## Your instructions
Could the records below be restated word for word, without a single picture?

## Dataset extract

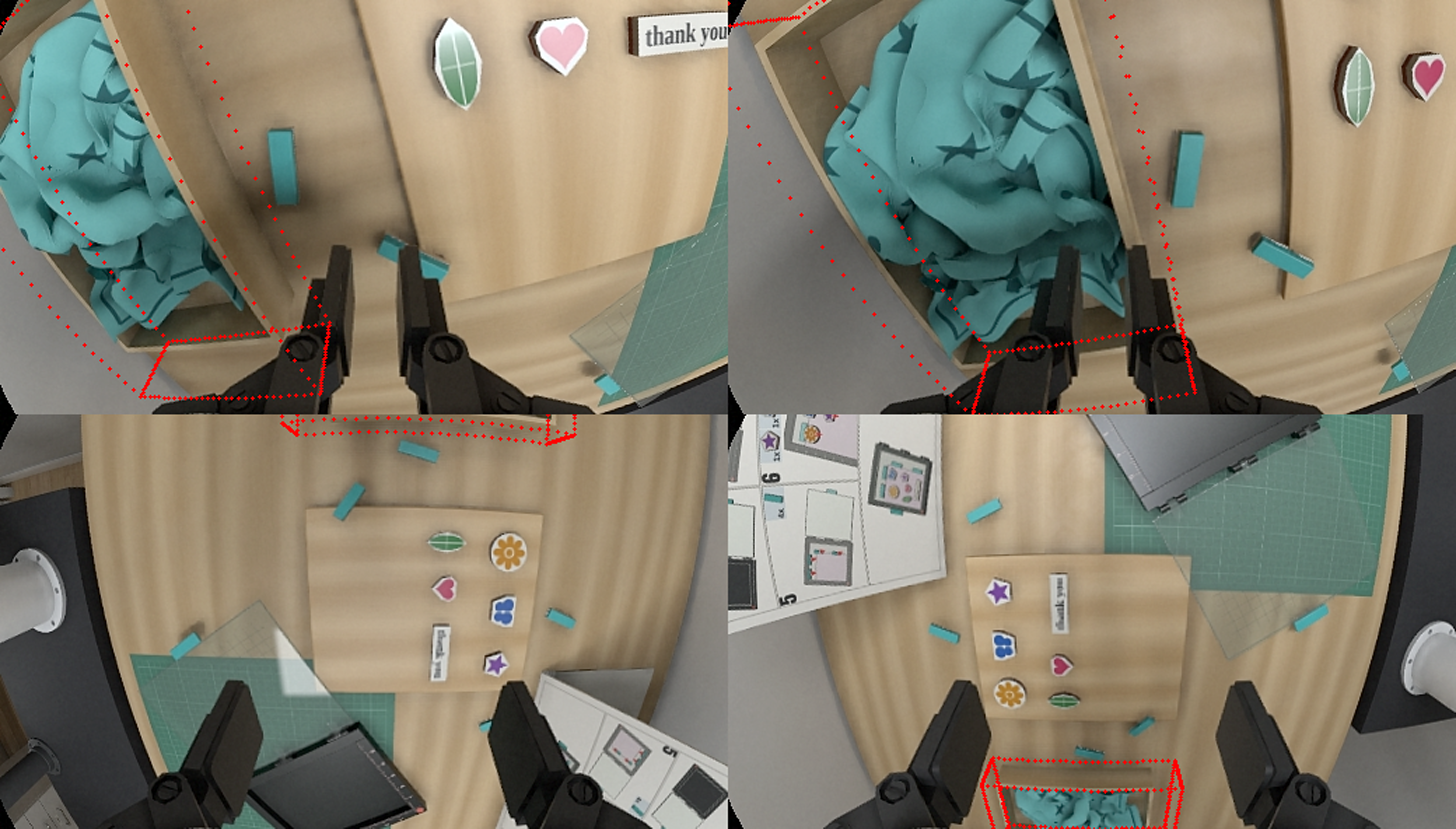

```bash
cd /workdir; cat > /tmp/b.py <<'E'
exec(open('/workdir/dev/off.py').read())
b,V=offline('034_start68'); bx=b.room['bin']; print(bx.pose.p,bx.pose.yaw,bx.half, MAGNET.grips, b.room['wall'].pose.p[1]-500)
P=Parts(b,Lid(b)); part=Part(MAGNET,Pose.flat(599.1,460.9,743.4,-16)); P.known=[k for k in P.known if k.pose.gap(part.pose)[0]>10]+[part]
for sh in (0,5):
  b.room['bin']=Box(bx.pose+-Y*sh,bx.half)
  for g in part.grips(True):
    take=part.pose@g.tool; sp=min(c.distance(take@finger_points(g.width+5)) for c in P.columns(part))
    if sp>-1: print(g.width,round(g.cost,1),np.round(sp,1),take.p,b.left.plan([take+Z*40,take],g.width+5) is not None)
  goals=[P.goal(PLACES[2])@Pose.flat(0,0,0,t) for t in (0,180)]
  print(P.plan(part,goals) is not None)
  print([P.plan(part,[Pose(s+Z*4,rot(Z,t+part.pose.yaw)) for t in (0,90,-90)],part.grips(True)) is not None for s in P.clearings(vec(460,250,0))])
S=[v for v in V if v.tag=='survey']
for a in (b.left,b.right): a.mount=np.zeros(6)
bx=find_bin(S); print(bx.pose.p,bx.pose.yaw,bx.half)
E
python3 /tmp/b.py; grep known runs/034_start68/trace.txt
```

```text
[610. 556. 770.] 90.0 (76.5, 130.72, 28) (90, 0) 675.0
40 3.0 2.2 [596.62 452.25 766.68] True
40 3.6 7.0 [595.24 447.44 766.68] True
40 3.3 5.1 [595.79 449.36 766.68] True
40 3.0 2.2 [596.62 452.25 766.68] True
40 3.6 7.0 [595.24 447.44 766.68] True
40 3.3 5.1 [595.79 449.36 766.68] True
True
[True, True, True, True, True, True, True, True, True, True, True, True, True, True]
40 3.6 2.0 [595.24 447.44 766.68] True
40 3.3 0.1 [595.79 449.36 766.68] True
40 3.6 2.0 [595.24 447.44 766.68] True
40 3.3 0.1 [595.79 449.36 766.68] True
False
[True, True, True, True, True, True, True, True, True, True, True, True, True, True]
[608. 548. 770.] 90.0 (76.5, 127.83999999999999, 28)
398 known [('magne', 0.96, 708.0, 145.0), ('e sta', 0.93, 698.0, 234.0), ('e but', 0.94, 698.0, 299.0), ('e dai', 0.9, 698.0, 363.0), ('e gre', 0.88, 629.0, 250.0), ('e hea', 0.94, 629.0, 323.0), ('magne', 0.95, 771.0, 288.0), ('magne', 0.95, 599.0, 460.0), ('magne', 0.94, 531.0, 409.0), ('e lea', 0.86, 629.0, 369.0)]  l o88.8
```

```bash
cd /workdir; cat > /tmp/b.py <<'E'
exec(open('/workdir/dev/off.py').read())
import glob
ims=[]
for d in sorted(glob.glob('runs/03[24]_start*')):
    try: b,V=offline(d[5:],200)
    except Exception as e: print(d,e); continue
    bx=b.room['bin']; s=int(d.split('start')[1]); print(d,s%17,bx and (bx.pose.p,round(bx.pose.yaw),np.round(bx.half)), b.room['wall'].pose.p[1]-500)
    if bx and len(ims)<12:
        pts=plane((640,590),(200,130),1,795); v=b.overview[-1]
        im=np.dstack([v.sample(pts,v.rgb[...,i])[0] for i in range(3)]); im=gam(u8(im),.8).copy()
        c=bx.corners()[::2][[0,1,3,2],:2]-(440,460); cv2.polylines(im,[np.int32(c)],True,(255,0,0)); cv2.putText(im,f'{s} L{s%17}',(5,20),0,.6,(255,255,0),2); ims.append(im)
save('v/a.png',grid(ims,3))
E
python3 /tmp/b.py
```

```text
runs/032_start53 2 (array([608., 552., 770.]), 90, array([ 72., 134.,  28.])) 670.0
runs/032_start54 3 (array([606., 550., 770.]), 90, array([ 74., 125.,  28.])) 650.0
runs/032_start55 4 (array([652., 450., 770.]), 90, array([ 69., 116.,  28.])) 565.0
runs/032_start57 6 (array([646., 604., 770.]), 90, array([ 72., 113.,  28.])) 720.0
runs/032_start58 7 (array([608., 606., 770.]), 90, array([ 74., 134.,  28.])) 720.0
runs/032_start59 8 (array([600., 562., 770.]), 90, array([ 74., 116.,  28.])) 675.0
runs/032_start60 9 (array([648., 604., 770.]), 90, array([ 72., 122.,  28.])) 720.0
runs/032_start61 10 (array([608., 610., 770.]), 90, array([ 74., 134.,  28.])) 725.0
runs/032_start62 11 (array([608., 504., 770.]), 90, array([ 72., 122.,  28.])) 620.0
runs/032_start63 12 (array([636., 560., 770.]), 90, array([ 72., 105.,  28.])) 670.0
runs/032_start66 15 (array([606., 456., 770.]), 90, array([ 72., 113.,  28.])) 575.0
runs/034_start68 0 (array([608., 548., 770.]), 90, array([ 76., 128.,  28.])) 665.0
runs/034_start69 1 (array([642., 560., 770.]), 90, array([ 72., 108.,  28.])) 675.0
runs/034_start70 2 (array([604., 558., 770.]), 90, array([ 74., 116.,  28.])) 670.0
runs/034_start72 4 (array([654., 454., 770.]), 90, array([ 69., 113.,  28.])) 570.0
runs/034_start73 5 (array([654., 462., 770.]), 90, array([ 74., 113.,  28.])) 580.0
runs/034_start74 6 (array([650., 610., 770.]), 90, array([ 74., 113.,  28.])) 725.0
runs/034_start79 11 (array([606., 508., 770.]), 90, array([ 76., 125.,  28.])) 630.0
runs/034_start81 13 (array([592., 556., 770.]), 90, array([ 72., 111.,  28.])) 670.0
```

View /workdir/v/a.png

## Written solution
```bash
cd /workdir; cat > /tmp/b.py <<'E'
exec(open('/workdir/dev/off.py').read())
b,V=offline('034_start68'); bx=b.room['bin']; print(bx.pose.p,bx.pose.yaw,bx.half, MAGNET.grips, b.room['wall'].pose.p[1]-500)
P=Parts(b,Lid(b)); part=Part(MAGNET,Pose.flat(599.1,460.9,743.4,-16)); P.known=[k for k in P.known if k.pose.gap(part.pose)[0]>10]+[part]
for sh in (0,5):
  b.room['bin']=Box(bx.pose+-Y*sh,bx.half)
  for g in part.grips(True):
    take=part.pose@g.tool; sp=min(c.distance(take@finger_points(g.width+5)) for c in P.columns(part))
    if sp>-1: print(g.width,round(g.cost,1),np.round(sp,1),take.p,b.left.plan([take+Z*40,take],g.width+5) is not None)
  goals=[P.goal(PLACES[2])@Pose.flat(0,0,0,t) for t in (0,180)]
  print(P.plan(part,goals) is not None)
  print([P.plan(part,[Pose(s+Z*4,rot(Z,t+part.pose.yaw)) for t in (0,90,-90)],part.grips(True)) is not None for s in P.clearings(vec(460,250,0))])
S=[v for v in V if v.tag=='survey']
for a in (b.left,b.right): a.mount=np.zeros(6)
bx=find_bin(S); print(bx.pose.p,bx.pose.yaw,bx.half)
E
python3 /tmp/b.py; grep known runs/034_start68/trace.txt
```

```text
[610. 556. 770.] 90.0 (76.5, 130.72, 28) (90, 0) 675.0
40 3.0 2.2 [596.62 452.25 766.68] True
40 3.6 7.0 [595.24 447.44 766.68] True
40 3.3 5.1 [595.79 449.36 766.68] True
40 3.0 2.2 [596.62 452.25 766.68] True
40 3.6 7.0 [595.24 447.44 766.68] True
40 3.3 5.1 [595.79 449.36 766.68] True
True
[True, True, True, True, True, True, True, True, True, True, True, True, True, True]
40 3.6 2.0 [595.24 447.44 766.68] True
40 3.3 0.1 [595.79 449.36 766.68] True
40 3.6 2.0 [595.24 447.44 766.68] True
40 3.3 0.1 [595.79 449.36 766.68] True
False
[True, True, True, True, True, True, True, True, True, True, True, True, True, True]
[608. 548. 770.] 90.0 (76.5, 127.83999999999999, 28)
398 known [('magne', 0.96, 708.0, 145.0), ('e sta', 0.93, 698.0, 234.0), ('e but', 0.94, 698.0, 299.0), ('e dai', 0.9, 698.0, 363.0), ('e gre', 0.88, 629.0, 250.0), ('e hea', 0.94, 629.0, 323.0), ('magne', 0.95, 771.0, 288.0), ('magne', 0.95, 599.0, 460.0), ('magne', 0.94, 531.0, 409.0), ('e lea', 0.86, 629.0, 369.0)]  l o88.8
```

```bash
cd /workdir; cat > /tmp/b.py <<'E'
exec(open('/workdir/dev/off.py').read())
import glob
ims=[]
for d in sorted(glob.glob('runs/03[24]_start*')):
    try: b,V=offline(d[5:],200)
    except Exception as e: print(d,e); continue
    bx=b.room['bin']; s=int(d.split('start')[1]); print(d,s%17,bx and (bx.pose.p,round(bx.pose.yaw),np.round(bx.half)), b.room['wall'].pose.p[1]-500)
    if bx and len(ims)<12:
        pts=plane((640,590),(200,130),1,795); v=b.overview[-1]
        im=np.dstack([v.sample(pts,v.rgb[...,i])[0] for i in range(3)]); im=gam(u8(im),.8).copy()
        c=bx.corners()[::2][[0,1,3,2],:2]-(440,460); cv2.polylines(im,[np.int32(c)],True,(255,0,0)); cv2.putText(im,f'{s} L{s%17}',(5,20),0,.6,(255,255,0),2); ims.append(im)
save('v/a.png',grid(ims,3))
E
python3 /tmp/b.py
```

```text
runs/032_start53 2 (array([608., 552., 770.]), 90, array([ 72., 134.,  28.])) 670.0
runs/032_start54 3 (array([606., 550., 770.]), 90, array([ 74., 125.,  28.])) 650.0
runs/032_start55 4 (array([652., 450., 770.]), 90, array([ 69., 116.,  28.])) 565.0
runs/032_start57 6 (array([646., 604., 770.]), 90, array([ 72., 113.,  28.])) 720.0
runs/032_start58 7 (array([608., 606., 770.]), 90, array([ 74., 134.,  28.])) 720.0
runs/032_start59 8 (array([600., 562., 770.]), 90, array([ 74., 116.,  28.])) 675.0
runs/032_start60 9 (array([648., 604., 770.]), 90, array([ 72., 122.,  28.])) 720.0
runs/032_start61 10 (array([608., 610., 770.]), 90, array([ 74., 134.,  28.])) 725.0
runs/032_start62 11 (array([608., 504., 770.]), 90, array([ 72., 122.,  28.])) 620.0
runs/032_start63 12 (array([636., 560., 770.]), 90, array([ 72., 105.,  28.])) 670.0
runs/032_start66 15 (array([606., 456., 770.]), 90, array([ 72., 113.,  28.])) 575.0
runs/034_start68 0 (array([608., 548., 770.]), 90, array([ 76., 128.,  28.])) 665.0
runs/034_start69 1 (array([642., 560., 770.]), 90, array([ 72., 108.,  28.])) 675.0
runs/034_start70 2 (array([604., 558., 770.]), 90, array([ 74., 116.,  28.])) 670.0
runs/034_start72 4 (array([654., 454., 770.]), 90, array([ 69., 113.,  28.])) 570.0
runs/034_start73 5 (array([654., 462., 770.]), 90, array([ 74., 113.,  28.])) 580.0
runs/034_start74 6 (array([650., 610., 770.]), 90, array([ 74., 113.,  28.])) 725.0
runs/034_start79 11 (array([606., 508., 770.]), 90, array([ 76., 125.,  28.])) 630.0
runs/034_start81 13 (array([592., 556., 770.]), 90, array([ 72., 111.,  28.])) 670.0
```

View /workdir/v/a.png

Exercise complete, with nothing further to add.